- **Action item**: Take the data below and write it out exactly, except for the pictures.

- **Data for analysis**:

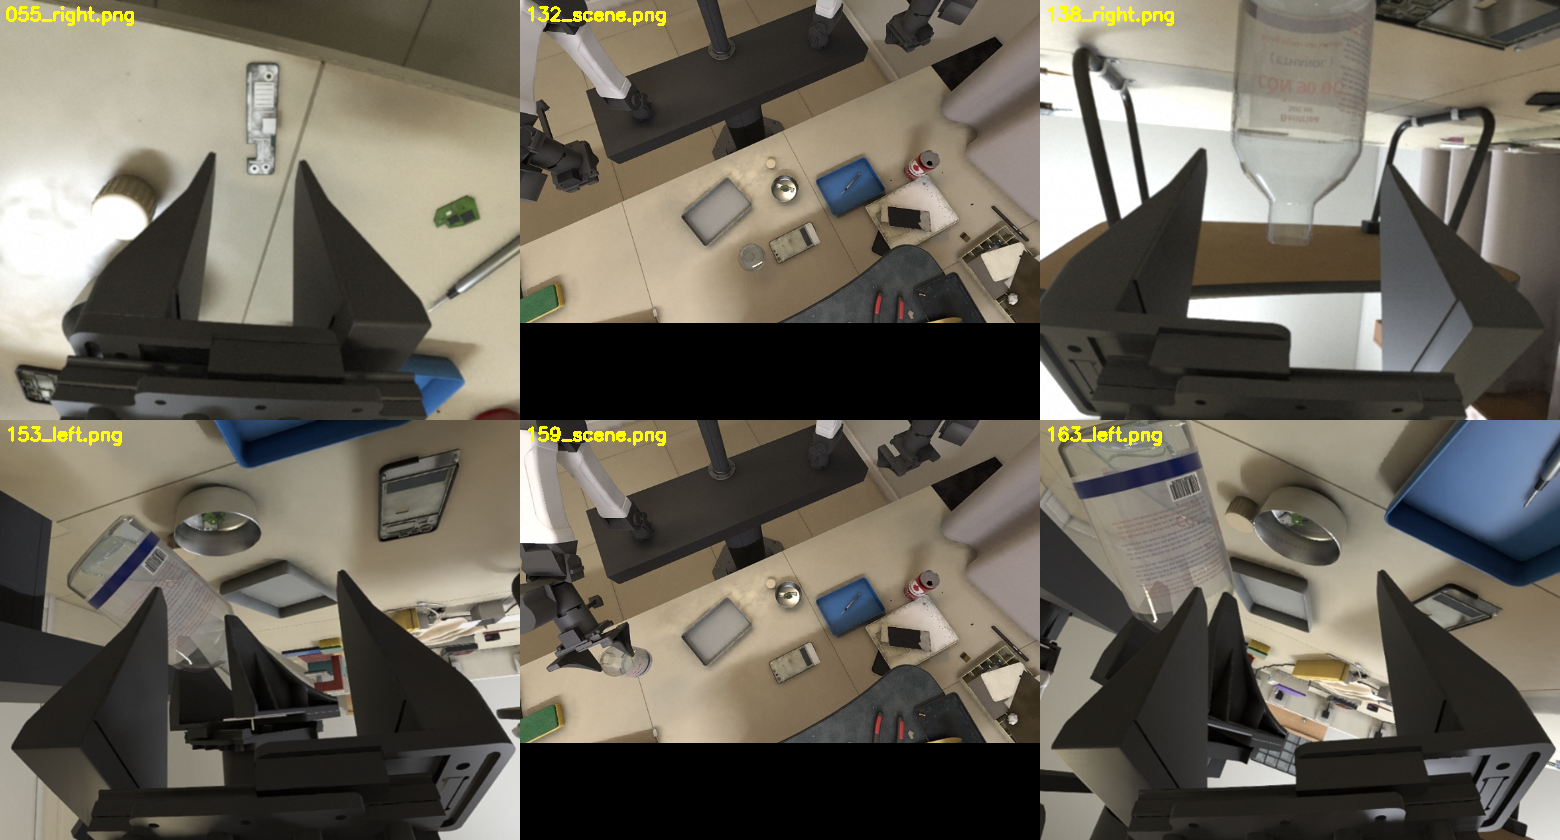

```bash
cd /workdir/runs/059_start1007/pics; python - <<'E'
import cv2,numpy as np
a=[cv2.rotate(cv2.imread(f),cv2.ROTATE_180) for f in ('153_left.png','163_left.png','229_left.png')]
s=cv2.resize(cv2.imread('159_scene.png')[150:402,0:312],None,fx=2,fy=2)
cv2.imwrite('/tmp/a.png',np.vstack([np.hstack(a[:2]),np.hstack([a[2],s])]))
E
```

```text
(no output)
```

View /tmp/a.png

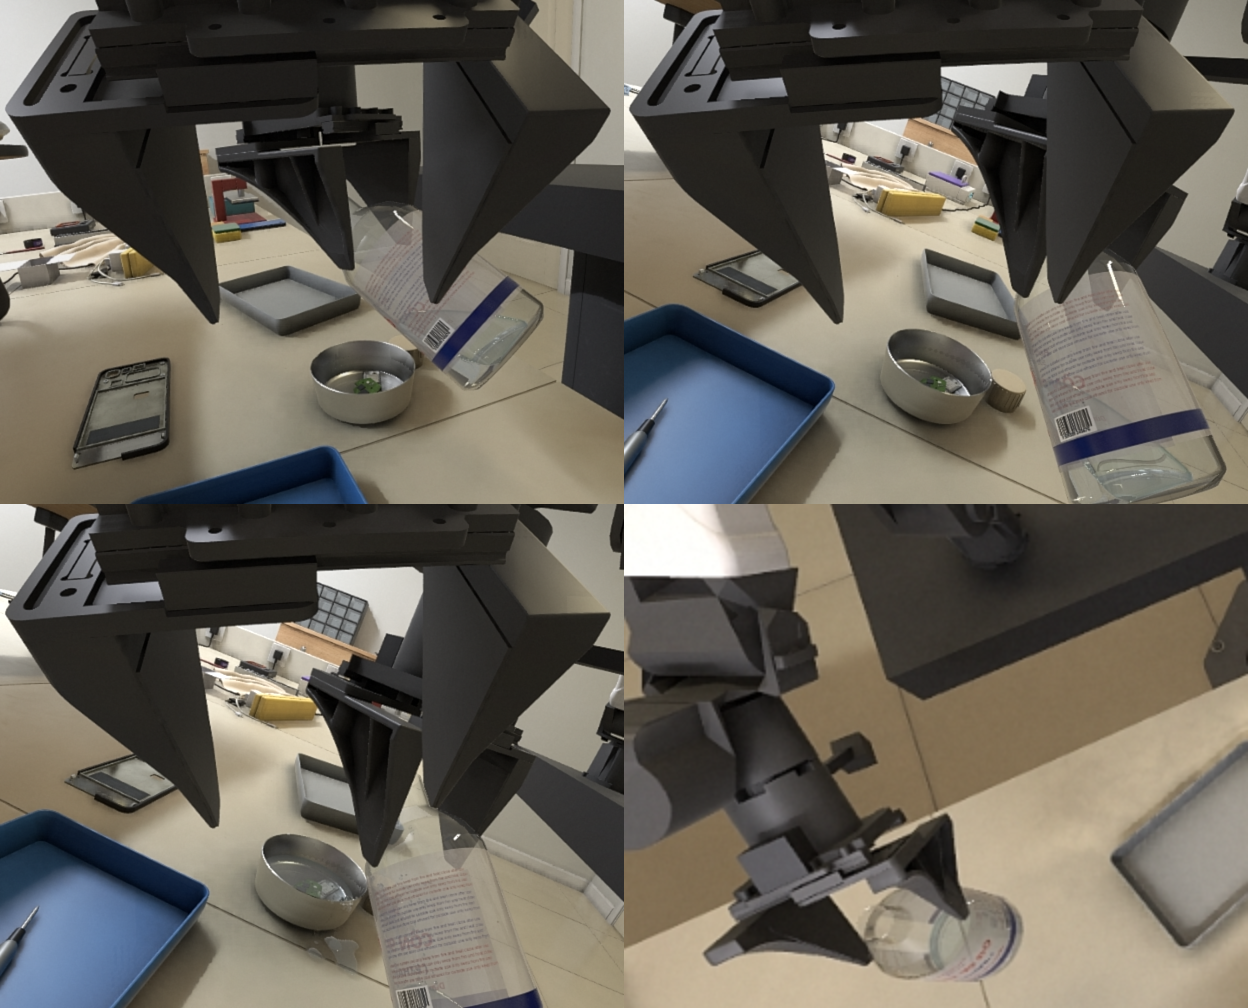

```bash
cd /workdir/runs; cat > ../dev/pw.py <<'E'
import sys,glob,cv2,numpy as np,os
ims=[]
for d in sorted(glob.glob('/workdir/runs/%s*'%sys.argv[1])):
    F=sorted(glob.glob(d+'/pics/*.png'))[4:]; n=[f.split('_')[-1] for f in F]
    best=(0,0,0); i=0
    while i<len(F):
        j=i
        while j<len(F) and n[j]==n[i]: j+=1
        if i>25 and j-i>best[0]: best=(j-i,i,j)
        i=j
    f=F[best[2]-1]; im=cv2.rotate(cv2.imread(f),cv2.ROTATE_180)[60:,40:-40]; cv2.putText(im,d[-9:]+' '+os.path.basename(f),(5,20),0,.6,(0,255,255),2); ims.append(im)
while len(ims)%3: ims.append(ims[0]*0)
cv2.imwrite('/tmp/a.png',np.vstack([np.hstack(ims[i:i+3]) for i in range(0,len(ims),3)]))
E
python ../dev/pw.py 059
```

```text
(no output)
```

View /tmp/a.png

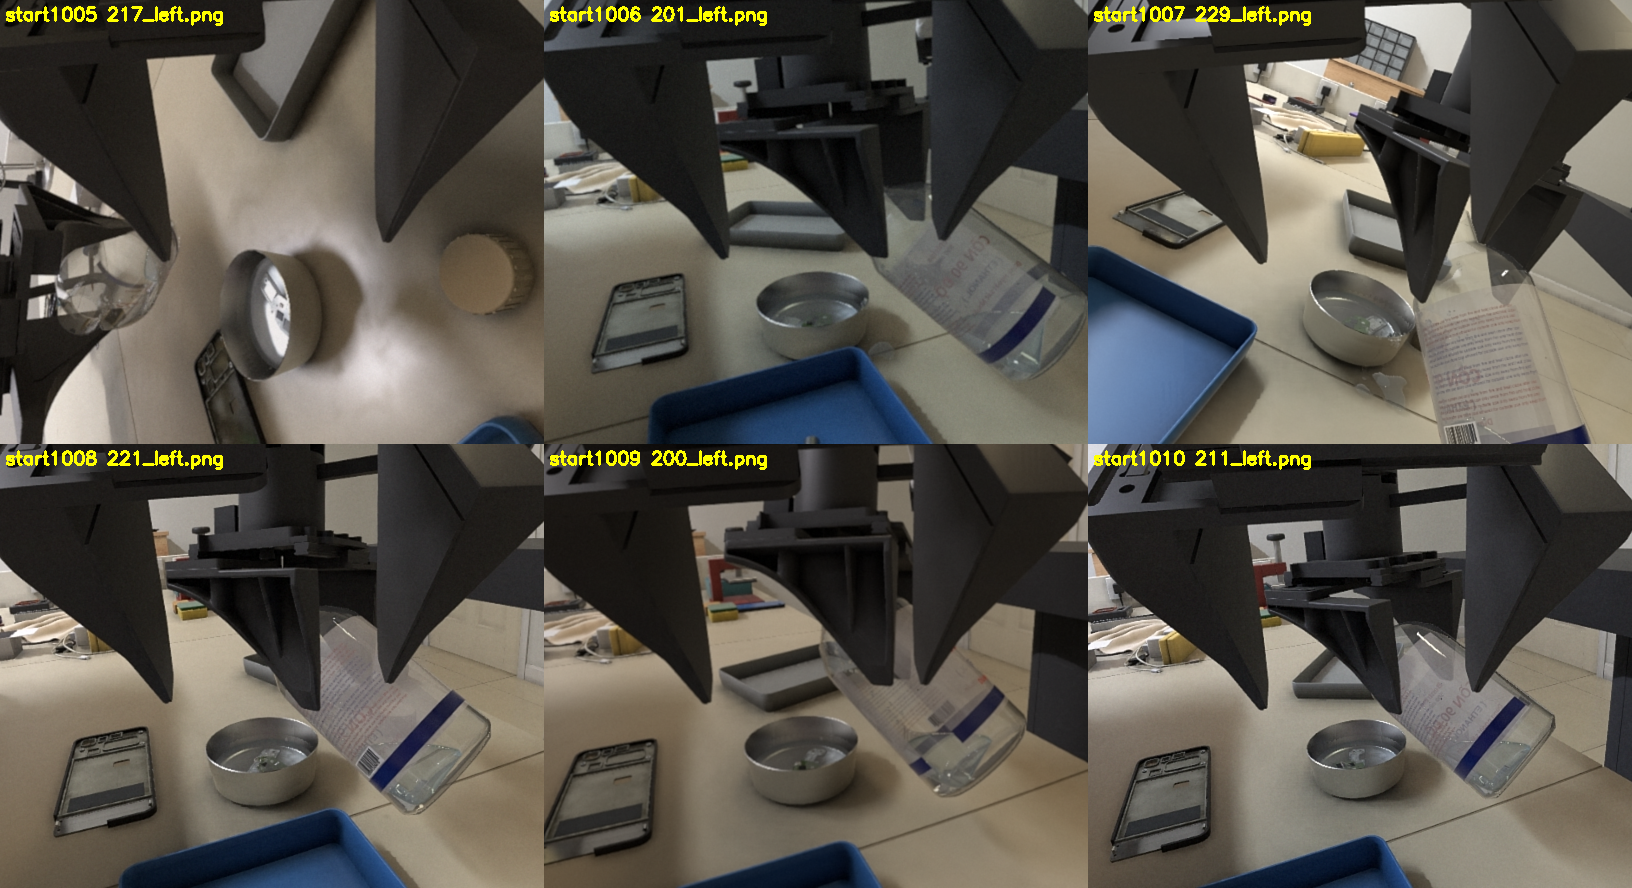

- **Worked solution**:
```bash
cd /workdir/runs/059_start1007/pics; python - <<'E'
import cv2,numpy as np
a=[cv2.rotate(cv2.imread(f),cv2.ROTATE_180) for f in ('153_left.png','163_left.png','229_left.png')]
s=cv2.resize(cv2.imread('159_scene.png')[150:402,0:312],None,fx=2,fy=2)
cv2.imwrite('/tmp/a.png',np.vstack([np.hstack(a[:2]),np.hstack([a[2],s])]))
E
```

```text
(no output)
```

View /tmp/a.png


```bash
cd /workdir/runs; cat > ../dev/pw.py <<'E'
import sys,glob,cv2,numpy as np,os
ims=[]
for d in sorted(glob.glob('/workdir/runs/%s*'%sys.argv[1])):
    F=sorted(glob.glob(d+'/pics/*.png'))[4:]; n=[f.split('_')[-1] for f in F]
    best=(0,0,0); i=0
    while i<len(F):
        j=i
        while j<len(F) and n[j]==n[i]: j+=1
        if i>25 and j-i>best[0]: best=(j-i,i,j)
        i=j
    f=F[best[2]-1]; im=cv2.rotate(cv2.imread(f),cv2.ROTATE_180)[60:,40:-40]; cv2.putText(im,d[-9:]+' '+os.path.basename(f),(5,20),0,.6,(0,255,255),2); ims.append(im)
while len(ims)%3: ims.append(ims[0]*0)
cv2.imwrite('/tmp/a.png',np.vstack([np.hstack(ims[i:i+3]) for i in range(0,len(ims),3)]))
E
python ../dev/pw.py 059
```

```text
(no output)
```

View /tmp/a.png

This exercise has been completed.